Besarnya bantuan pangan yang diberikan kepada setiap keluarga Rohingya membantu mereka untuk hidup dengan kebutuhan minimal. Profesor Mizan Rahman, mantan Ketua Komisi Nasional Hak Asasi Manusia, mengatakan kepada BenarNews bahwa pembatasan lebih lanjut tidak dapat diterima karena akan berdampak buruk pada kesehatan dan ketahanan pangan semua penduduk Rohingya, terutama pada perempuan dan anak-anak.

“Jika pemerintah mengurangi jatah pangan, perempuan tidak akan mengurangi jatah pangan untuk anggota keluarga laki-laki mereka dan memotongnya untuk diri mereka sendiri dan anak-anak. Dalam hal ini, perempuan dan anak-anak akan menghadapi kekurangan gizi dan kelangkaan pangan.

“Di mana-mana di dunia orang miskin berpikir untuk memiliki lebih banyak anak untuk mendapatkan lebih banyak makanan atau lebih banyak pendapatan, dan Rohingya tidak boleh didiskriminasi dalam hal ini,” tambahnya.

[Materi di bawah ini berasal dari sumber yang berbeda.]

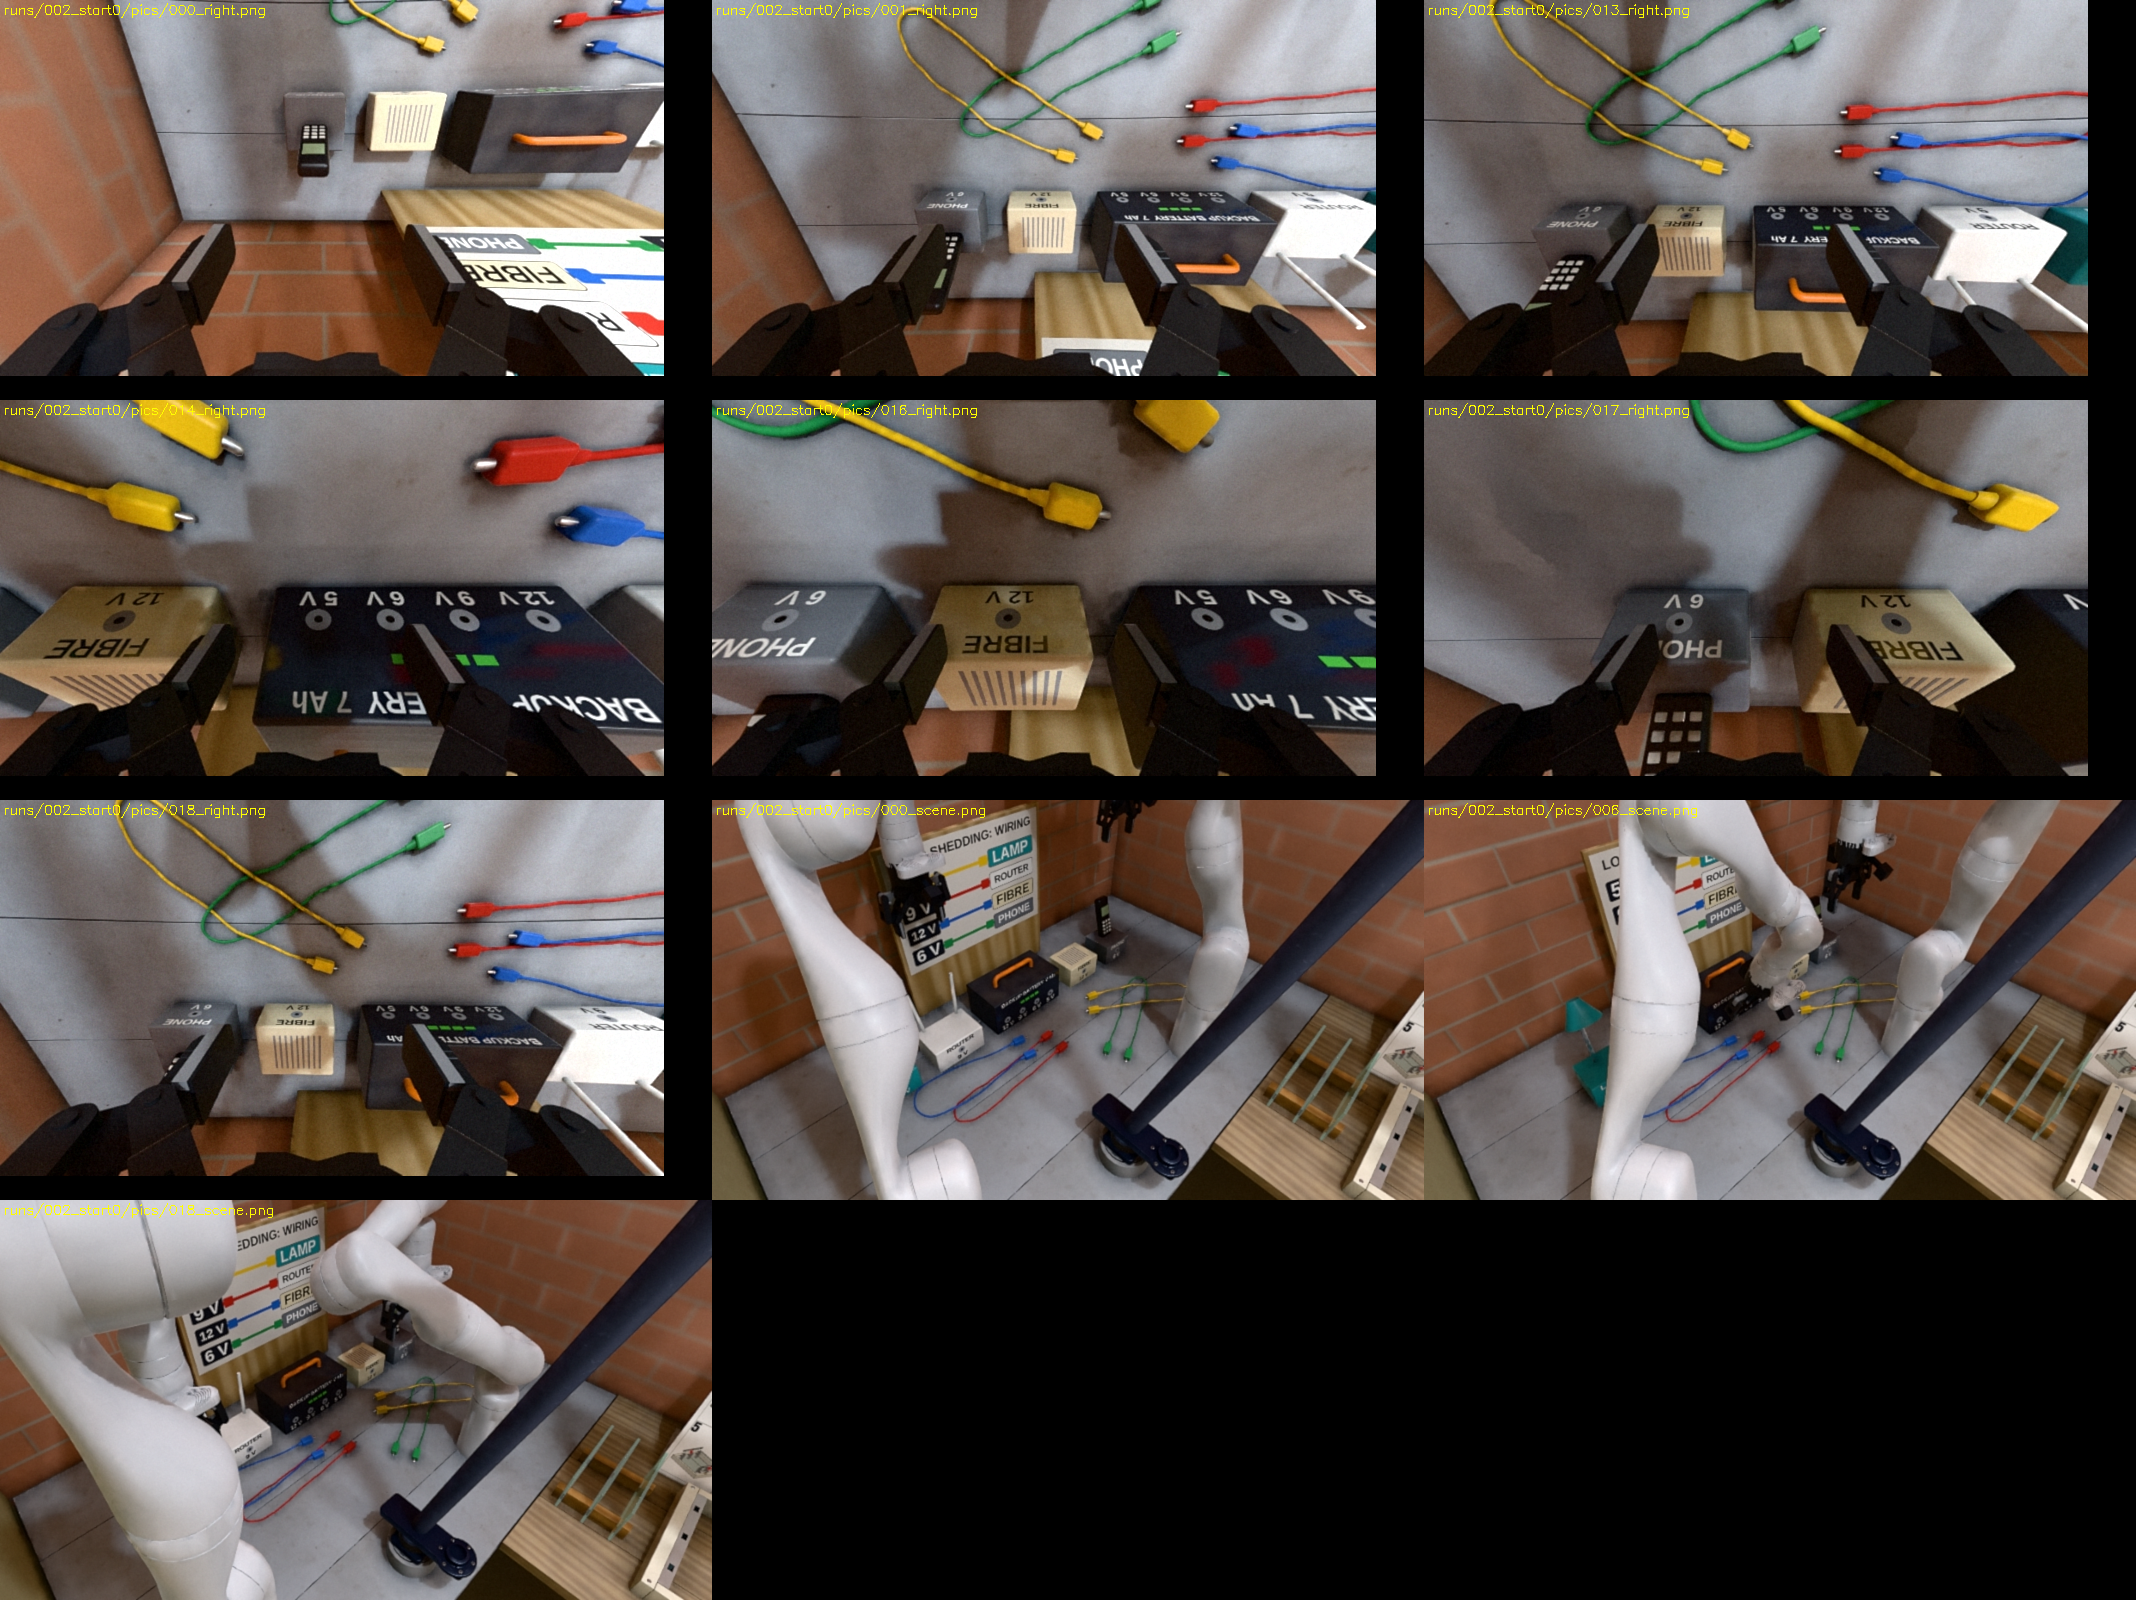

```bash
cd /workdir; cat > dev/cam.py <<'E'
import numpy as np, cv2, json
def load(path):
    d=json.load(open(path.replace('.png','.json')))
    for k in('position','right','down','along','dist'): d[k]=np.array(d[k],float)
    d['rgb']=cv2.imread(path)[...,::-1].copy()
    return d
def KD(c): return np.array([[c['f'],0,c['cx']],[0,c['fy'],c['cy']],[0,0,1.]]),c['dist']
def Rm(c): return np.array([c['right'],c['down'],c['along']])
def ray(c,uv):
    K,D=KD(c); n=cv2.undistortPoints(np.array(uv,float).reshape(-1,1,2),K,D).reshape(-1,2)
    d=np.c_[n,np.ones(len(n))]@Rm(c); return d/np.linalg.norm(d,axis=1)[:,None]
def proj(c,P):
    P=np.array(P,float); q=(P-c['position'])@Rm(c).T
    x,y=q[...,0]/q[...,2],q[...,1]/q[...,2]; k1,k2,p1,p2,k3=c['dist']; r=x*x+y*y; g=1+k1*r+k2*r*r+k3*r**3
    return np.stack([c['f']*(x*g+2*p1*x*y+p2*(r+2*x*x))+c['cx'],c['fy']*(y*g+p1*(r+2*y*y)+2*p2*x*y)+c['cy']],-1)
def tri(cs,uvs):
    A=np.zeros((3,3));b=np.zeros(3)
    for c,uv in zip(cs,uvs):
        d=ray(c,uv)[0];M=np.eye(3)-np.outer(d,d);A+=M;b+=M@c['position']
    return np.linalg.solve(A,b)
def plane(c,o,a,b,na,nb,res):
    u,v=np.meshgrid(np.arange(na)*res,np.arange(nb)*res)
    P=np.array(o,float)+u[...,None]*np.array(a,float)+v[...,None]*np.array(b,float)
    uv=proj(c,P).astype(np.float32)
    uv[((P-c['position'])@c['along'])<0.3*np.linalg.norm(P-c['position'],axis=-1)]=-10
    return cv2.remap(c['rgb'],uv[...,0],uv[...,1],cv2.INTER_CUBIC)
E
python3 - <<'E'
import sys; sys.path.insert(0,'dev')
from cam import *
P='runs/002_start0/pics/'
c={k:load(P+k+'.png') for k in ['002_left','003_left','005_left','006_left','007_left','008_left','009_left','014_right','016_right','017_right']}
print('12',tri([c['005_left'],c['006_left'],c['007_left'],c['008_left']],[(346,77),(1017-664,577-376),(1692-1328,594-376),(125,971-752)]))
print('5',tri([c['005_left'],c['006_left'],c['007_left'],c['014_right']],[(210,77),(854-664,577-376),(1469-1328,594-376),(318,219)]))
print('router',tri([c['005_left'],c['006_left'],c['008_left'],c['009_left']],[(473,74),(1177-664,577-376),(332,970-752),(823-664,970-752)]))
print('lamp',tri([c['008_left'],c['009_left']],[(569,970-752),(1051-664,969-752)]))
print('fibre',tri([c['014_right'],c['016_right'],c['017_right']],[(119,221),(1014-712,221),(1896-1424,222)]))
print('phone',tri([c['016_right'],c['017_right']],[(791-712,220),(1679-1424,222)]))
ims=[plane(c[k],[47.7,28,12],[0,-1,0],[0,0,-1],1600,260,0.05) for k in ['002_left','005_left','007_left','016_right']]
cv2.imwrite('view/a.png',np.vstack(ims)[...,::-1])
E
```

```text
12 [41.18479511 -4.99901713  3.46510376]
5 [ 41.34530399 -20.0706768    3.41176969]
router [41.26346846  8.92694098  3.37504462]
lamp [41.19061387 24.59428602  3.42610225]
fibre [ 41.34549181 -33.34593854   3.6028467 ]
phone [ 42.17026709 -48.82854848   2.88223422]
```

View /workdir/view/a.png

READ  India mengabaikan China dan Pakistan dan memperbaiki pertemuan G20 di Srinagar | berita India

Noor Khan, mantan direktur eksekutif Ain-O-Salish Kendra (ASK), sebuah kelompok hak asasi manusia Bangladesh, juga menentang komentar Khan.

“Sangat disayangkan mendengar komentar yang tidak adil tentang makan makanan Rohingya. Berbicara tentang makanan seseorang tidak pantas,” katanya kepada BenarNews.

Tidak ada hubungan antara peningkatan alokasi makanan dan ledakan populasi: penurunan alokasi makanan sama sekali tidak akan mengurangi angka kelahiran. Saya akan sangat menentang setiap langkah untuk mengurangi alokasi makanan untuk Rohingya dengan dalih mengurangi tingkat kelahiran.

Upaya Pengendalian Kelahiran

Menurut Dr. Bento Kanti Bhattacharya, Wakil Direktur Departemen Keluarga Berencana di distrik Cox’s Bazar, tingginya angka kelahiran di kalangan Rohingya berasal dari takhayul, intoleransi agama, dan kurangnya pendidikan.

“LSM lokal dan internasional dan departemen keluarga berencana negara bekerja untuk memotivasi Rohingya untuk mengadopsi langkah-langkah pengendalian kelahiran,” katanya kepada BenarNews.

“Perencana mengunjungi rumah ke rumah dua kali seminggu di kamp dan memberikan nasihat sampai mereka memahami manfaat dari keluarga berencana,” kata Bhattacharya, menambahkan bahwa lembaga menyediakan kontrasepsi termasuk pil, suntikan dan kondom.

“Dibandingkan dengan situasi tahun 2017 dan 2018, Rohingya lebih ramah keluarga berencana,” katanya.

Bangladesh telah menyaksikan masuknya 740.000 Rohingya sejak tentara Myanmar menindak minoritas Muslim tanpa kewarganegaraan pada Agustus 2017.